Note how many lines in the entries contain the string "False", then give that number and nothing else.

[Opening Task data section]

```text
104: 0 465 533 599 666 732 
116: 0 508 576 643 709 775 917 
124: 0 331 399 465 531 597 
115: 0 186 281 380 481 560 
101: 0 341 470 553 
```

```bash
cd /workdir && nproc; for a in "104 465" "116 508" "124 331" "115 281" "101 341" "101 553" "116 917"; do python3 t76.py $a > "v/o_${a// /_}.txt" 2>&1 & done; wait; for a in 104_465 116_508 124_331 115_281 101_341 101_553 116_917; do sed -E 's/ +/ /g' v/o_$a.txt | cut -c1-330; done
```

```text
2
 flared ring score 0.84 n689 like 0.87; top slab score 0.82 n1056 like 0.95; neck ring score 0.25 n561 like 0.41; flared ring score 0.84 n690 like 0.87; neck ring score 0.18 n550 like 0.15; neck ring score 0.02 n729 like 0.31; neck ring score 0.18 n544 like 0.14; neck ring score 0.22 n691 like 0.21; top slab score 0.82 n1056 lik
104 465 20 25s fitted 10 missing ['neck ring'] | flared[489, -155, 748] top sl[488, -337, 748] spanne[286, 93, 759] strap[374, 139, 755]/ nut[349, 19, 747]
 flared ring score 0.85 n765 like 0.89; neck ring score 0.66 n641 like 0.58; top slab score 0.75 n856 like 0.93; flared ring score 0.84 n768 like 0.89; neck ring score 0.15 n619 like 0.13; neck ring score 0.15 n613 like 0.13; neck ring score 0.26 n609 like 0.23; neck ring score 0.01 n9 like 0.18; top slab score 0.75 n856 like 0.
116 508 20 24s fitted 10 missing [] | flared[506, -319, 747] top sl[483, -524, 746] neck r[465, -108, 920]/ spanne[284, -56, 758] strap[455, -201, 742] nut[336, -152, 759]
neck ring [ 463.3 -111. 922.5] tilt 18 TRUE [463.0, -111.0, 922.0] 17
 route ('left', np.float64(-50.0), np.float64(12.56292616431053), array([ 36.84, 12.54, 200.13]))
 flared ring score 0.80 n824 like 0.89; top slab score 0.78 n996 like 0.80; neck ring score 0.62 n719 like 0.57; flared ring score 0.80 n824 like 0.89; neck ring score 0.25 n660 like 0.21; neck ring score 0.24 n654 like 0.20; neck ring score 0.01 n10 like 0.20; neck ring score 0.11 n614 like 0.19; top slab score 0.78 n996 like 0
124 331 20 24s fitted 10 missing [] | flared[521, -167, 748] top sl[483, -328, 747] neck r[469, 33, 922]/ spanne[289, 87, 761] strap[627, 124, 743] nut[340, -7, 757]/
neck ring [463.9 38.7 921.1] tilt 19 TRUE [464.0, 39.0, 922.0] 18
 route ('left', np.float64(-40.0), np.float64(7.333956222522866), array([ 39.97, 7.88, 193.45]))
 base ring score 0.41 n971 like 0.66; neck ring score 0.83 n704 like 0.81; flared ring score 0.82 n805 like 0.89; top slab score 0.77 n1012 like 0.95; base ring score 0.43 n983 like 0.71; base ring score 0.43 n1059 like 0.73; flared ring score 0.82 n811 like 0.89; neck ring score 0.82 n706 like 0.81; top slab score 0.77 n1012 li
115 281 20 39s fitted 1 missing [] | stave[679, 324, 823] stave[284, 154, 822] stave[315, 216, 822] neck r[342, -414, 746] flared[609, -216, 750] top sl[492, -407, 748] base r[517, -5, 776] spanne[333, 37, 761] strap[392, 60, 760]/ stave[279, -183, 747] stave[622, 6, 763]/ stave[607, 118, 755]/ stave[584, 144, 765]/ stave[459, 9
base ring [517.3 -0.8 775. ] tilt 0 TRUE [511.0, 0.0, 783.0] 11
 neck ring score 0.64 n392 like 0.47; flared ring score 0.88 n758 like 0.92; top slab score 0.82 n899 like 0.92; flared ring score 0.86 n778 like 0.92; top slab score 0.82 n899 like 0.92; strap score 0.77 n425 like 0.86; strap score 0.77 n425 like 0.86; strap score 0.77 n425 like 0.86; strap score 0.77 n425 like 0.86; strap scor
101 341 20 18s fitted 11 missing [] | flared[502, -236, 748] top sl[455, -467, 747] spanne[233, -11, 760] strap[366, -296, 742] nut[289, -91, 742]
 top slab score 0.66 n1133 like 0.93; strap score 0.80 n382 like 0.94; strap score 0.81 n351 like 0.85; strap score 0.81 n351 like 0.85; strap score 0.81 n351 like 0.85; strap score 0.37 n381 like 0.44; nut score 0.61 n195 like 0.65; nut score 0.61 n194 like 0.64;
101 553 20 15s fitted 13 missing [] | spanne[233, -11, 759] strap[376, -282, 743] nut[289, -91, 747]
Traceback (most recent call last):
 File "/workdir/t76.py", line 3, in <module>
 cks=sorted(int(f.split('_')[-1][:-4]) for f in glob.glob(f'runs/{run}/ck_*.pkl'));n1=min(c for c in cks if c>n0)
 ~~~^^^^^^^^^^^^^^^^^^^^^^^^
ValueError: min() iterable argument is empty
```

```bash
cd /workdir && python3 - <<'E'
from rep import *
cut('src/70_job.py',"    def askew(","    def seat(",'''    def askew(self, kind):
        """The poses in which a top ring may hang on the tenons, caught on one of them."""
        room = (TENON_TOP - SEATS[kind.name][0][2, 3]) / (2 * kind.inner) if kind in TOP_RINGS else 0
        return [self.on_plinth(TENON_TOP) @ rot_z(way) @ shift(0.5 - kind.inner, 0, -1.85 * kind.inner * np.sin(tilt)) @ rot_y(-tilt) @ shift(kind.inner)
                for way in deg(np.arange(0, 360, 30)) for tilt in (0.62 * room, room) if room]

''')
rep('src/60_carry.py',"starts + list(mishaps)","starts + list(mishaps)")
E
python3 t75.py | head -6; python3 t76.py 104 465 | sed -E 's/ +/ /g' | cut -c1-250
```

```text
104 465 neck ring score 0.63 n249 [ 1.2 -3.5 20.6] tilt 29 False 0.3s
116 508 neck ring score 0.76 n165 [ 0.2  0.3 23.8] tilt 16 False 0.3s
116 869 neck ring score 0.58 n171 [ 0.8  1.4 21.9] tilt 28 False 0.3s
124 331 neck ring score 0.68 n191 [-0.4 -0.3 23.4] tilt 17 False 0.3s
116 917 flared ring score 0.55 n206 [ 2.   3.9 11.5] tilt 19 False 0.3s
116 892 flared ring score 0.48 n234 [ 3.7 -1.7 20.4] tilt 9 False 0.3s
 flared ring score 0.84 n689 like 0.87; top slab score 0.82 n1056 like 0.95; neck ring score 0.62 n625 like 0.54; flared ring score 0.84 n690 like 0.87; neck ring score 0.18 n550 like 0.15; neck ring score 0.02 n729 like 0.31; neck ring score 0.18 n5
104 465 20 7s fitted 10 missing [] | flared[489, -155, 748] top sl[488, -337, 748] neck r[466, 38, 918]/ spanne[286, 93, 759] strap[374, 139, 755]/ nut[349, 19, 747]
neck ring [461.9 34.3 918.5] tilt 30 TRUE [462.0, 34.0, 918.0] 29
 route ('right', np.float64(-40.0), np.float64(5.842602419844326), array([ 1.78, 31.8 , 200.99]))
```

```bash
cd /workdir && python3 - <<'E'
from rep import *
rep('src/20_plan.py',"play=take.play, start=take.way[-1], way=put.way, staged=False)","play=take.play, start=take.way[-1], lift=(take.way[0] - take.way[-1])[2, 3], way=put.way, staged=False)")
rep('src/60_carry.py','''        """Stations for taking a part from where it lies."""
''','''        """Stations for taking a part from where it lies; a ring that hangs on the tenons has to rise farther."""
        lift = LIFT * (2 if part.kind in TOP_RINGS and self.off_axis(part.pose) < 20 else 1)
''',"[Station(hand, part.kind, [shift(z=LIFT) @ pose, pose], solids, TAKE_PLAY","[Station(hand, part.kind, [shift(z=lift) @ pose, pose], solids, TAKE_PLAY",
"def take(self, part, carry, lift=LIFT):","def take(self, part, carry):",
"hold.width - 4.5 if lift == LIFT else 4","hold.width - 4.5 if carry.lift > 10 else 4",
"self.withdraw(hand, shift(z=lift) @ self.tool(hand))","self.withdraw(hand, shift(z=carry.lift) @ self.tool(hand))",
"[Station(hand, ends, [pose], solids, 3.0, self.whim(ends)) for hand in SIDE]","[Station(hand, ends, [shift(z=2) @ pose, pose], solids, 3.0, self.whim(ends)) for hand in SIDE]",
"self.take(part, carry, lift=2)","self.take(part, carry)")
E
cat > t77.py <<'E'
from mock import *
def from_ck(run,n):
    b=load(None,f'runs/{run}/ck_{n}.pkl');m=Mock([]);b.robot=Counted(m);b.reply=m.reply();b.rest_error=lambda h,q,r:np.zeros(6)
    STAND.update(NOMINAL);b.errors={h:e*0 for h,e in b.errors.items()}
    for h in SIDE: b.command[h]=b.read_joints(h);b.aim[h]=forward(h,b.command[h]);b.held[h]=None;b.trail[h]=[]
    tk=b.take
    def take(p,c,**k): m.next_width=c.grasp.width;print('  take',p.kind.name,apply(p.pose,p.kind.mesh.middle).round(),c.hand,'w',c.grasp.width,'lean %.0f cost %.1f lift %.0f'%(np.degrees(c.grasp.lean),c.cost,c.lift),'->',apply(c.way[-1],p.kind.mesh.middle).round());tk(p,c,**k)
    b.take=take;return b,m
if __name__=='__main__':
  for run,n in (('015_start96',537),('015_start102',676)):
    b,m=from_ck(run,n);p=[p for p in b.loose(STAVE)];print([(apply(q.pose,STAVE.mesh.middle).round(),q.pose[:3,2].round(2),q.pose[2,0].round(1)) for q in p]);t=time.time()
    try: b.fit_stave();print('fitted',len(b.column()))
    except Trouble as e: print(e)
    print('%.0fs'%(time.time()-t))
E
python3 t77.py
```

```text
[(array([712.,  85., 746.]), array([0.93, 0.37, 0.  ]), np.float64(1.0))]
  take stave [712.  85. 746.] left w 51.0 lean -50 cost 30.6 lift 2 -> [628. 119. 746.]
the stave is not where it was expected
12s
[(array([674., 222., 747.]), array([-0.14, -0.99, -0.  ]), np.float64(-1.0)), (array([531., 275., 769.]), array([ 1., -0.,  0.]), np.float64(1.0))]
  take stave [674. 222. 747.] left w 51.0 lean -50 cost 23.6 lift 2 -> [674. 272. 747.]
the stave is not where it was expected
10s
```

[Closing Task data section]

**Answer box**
7